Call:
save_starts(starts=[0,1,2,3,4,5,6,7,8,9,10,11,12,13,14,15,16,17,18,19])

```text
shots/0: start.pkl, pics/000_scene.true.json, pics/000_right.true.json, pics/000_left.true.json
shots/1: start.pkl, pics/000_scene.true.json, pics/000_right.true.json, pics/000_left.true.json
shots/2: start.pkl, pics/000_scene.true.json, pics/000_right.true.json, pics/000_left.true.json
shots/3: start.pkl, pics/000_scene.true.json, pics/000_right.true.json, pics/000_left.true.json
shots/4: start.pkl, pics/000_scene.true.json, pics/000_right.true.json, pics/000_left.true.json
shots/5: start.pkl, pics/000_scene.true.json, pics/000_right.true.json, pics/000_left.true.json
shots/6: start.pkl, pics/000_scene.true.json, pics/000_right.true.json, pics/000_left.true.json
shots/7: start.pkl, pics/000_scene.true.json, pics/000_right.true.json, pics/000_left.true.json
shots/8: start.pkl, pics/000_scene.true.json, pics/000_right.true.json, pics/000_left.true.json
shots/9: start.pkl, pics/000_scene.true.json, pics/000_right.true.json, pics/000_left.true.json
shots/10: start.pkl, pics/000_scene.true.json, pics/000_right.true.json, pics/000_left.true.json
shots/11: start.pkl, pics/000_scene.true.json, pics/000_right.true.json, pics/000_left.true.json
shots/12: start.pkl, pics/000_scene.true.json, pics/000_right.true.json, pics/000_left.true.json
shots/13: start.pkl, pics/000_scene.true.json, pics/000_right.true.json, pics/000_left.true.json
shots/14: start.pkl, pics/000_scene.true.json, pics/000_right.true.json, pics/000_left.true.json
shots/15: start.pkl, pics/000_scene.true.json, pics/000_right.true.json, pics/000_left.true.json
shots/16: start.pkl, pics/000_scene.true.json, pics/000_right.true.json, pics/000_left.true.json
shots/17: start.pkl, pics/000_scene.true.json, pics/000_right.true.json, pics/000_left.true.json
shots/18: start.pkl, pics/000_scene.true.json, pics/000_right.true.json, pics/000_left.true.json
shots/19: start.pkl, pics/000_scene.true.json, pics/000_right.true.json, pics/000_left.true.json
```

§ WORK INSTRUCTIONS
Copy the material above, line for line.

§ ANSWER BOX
Call:
save_starts(starts=[0,1,2,3,4,5,6,7,8,9,10,11,12,13,14,15,16,17,18,19])

```text
shots/0: start.pkl, pics/000_scene.true.json, pics/000_right.true.json, pics/000_left.true.json
shots/1: start.pkl, pics/000_scene.true.json, pics/000_right.true.json, pics/000_left.true.json
shots/2: start.pkl, pics/000_scene.true.json, pics/000_right.true.json, pics/000_left.true.json
shots/3: start.pkl, pics/000_scene.true.json, pics/000_right.true.json, pics/000_left.true.json
shots/4: start.pkl, pics/000_scene.true.json, pics/000_right.true.json, pics/000_left.true.json
shots/5: start.pkl, pics/000_scene.true.json, pics/000_right.true.json, pics/000_left.true.json
shots/6: start.pkl, pics/000_scene.true.json, pics/000_right.true.json, pics/000_left.true.json
shots/7: start.pkl, pics/000_scene.true.json, pics/000_right.true.json, pics/000_left.true.json
shots/8: start.pkl, pics/000_scene.true.json, pics/000_right.true.json, pics/000_left.true.json
shots/9: start.pkl, pics/000_scene.true.json, pics/000_right.true.json, pics/000_left.true.json
shots/10: start.pkl, pics/000_scene.true.json, pics/000_right.true.json, pics/000_left.true.json
shots/11: start.pkl, pics/000_scene.true.json, pics/000_right.true.json, pics/000_left.true.json
shots/12: start.pkl, pics/000_scene.true.json, pics/000_right.true.json, pics/000_left.true.json
shots/13: start.pkl, pics/000_scene.true.json, pics/000_right.true.json, pics/000_left.true.json
shots/14: start.pkl, pics/000_scene.true.json, pics/000_right.true.json, pics/000_left.true.json
shots/15: start.pkl, pics/000_scene.true.json, pics/000_right.true.json, pics/000_left.true.json
shots/16: start.pkl, pics/000_scene.true.json, pics/000_right.true.json, pics/000_left.true.json
shots/17: start.pkl, pics/000_scene.true.json, pics/000_right.true.json, pics/000_left.true.json
shots/18: start.pkl, pics/000_scene.true.json, pics/000_right.true.json, pics/000_left.true.json
shots/19: start.pkl, pics/000_scene.true.json, pics/000_right.true.json, pics/000_left.true.json
```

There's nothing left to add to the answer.